America’s sports stadiums are insanely over-the-top. Some of them have swimming pools seemingly suspended in air; others are ringed with enormous glass boxes of fish spectators. “I’m not saying we shouldn’t have giant aquariums in ballparks full of terrified fish,” John Oliver argued on Last Week Tonight on Sunday. “Of course we should — this is America! If we don’t have them, no one else will! But we should not be using public money to pay for them.”

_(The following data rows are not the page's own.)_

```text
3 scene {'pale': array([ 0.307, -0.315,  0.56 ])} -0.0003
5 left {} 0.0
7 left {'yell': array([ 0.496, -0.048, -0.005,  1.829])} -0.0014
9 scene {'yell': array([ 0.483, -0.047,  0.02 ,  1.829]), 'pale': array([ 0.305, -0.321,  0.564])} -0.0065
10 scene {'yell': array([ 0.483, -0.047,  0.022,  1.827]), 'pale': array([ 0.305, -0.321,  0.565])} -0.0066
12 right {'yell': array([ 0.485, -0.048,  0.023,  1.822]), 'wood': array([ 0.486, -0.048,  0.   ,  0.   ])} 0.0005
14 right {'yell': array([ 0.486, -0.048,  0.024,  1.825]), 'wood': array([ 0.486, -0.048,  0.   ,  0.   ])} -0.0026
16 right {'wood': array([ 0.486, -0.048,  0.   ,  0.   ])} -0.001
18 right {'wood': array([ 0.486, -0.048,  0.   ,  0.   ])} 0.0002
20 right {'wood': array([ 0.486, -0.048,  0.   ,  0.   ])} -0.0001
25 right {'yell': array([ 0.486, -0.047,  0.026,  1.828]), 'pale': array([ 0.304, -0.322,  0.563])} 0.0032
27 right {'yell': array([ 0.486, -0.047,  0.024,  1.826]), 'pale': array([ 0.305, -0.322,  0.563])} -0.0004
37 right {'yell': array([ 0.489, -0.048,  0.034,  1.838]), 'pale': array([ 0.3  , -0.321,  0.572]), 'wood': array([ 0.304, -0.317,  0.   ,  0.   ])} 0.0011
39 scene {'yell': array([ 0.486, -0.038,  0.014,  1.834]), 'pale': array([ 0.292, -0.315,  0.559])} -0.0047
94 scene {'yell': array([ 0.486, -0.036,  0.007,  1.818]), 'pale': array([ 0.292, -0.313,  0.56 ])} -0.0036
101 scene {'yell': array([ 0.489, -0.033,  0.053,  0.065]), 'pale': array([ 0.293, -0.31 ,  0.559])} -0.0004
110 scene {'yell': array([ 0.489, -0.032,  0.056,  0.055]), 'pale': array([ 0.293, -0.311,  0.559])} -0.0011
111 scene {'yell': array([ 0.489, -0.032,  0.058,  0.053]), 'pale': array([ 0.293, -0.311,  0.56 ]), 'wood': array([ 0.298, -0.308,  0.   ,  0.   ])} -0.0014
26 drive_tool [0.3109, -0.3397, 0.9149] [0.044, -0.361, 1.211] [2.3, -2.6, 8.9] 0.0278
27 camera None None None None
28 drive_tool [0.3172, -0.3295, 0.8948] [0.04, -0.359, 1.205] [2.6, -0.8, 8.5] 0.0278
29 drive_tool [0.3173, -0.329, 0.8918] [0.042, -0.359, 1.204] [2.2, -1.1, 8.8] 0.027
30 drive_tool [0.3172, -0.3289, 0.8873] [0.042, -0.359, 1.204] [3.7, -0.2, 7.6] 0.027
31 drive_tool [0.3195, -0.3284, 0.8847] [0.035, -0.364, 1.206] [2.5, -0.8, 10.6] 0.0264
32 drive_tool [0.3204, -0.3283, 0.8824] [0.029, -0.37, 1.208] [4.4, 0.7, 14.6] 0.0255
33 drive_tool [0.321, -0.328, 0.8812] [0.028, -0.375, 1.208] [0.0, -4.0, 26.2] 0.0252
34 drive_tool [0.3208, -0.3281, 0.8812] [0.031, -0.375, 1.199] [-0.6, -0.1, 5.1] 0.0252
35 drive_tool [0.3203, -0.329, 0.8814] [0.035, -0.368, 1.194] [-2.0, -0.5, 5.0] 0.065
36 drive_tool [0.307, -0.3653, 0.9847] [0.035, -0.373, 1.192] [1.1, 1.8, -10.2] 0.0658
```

Oliver spent his show highlighting how very rich teams often rely on the kindness of strangers (i.e., taxpayers and city governments) when building stadiums that help make them even wealthier — and “look like they were designed by a coked-up Willy Wonka” — while not giving the city that helped build them much revenue. “We replace stadiums faster than we replace Spider-Man,” Oliver said, adding later, “Pretending you’re poor is wrong. It wasn’t okay when Mary-Kate Olsen went through her hobo phase, and it’s not okay now!”
He ended his informational campaign against using public money to build stadiums by putting on a baseball hat and channeling the inspirational cadences of all fictional coaches who came before him, as a soundtrack designed to make you feel very emotional about city finances played.
“What are you gonna do?” he asked his fake team in his fake locker room. “Make them pay!”